32. Fresh greens in space has been designed by Israeli startup GreenOnyx Ltd, aims to develop super-vegetables in space filled with nutrients and dietary supplements, including a water-based lentil plant that can be grown under microgravity conditions in an autonomous growing facility.
33. “The Power of Moringa” will use Moringa seed powder to kill bacteria, and clean spaceships. This is a simple and inexpensive way to sanitize areas, and can be used for longer-term space missions. The plant is also considered a superfood. The experiment was designed by religious male students at the Amit Yeshiva High School in Safed.
34. Meat for space, created by cultivated meat startup Aleph Farms, uses cow cells to produce meat in a lab. The study will investigate the effects of microgravity on the proliferation and differentiation of cow cells that make up muscle tissue, and monitor as they become the building blocks of steak. Astronauts will attempt to grow cow cells for cultured meat under microgravity conditions, with Aleph partnering with SpacePharma and Space Applications.
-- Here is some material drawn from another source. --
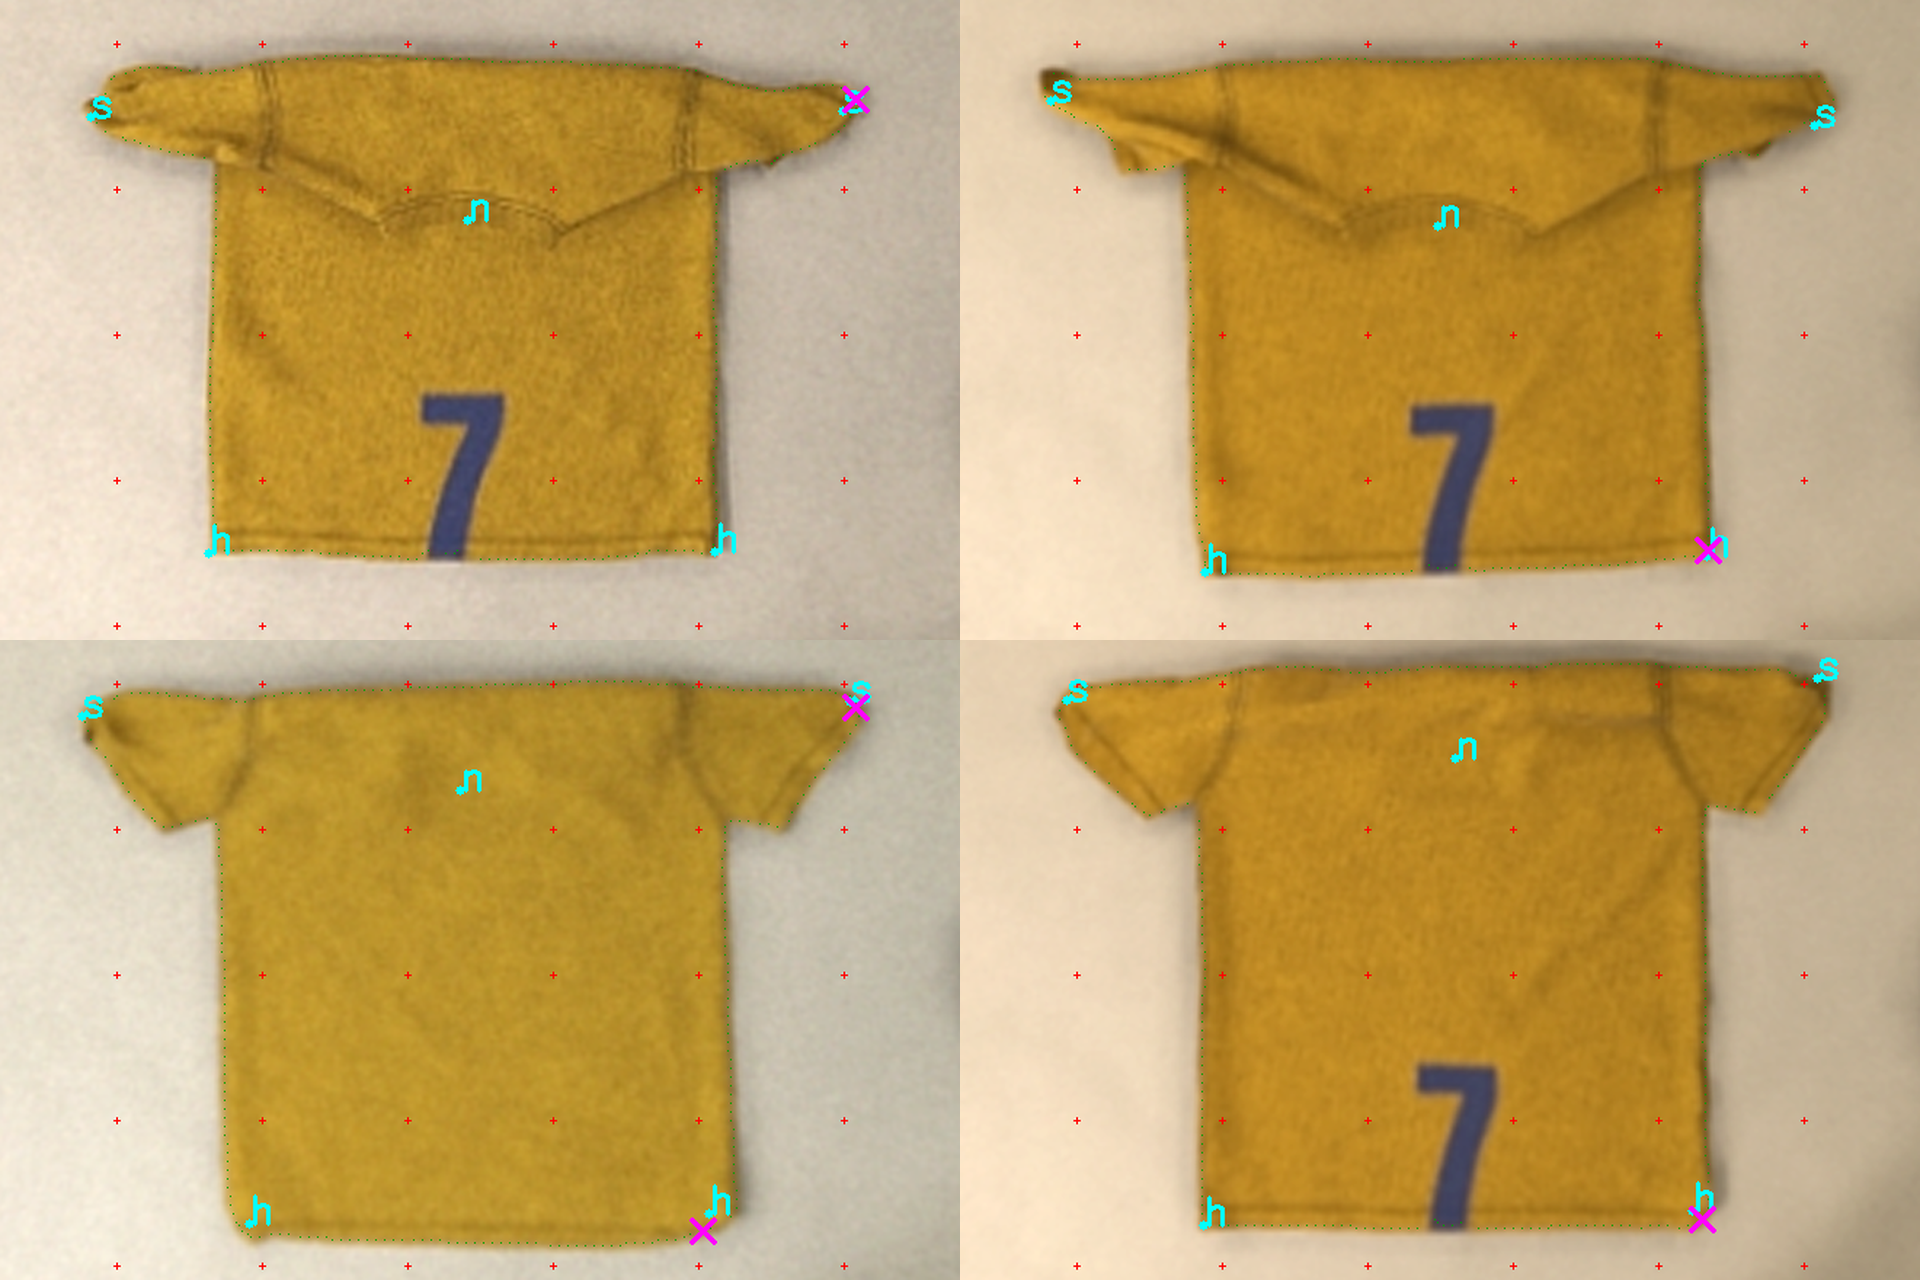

35. “Nano-ghosts” are stem cells that are no larger than a nanometer, and are extracted from stem cell membranes, but have not yet undergone the process of differentiation into certain kinds of functional cells for different organs. In order to heal injured organs, these cells can be used to help the body itself, and stop the spread of infections. These “nano-ghosts” will be wrapped in PEG polymer, and tested by astronauts in space. The experiment was created by students from Dekel Vilnai Junior High in Ma’ale Adumim.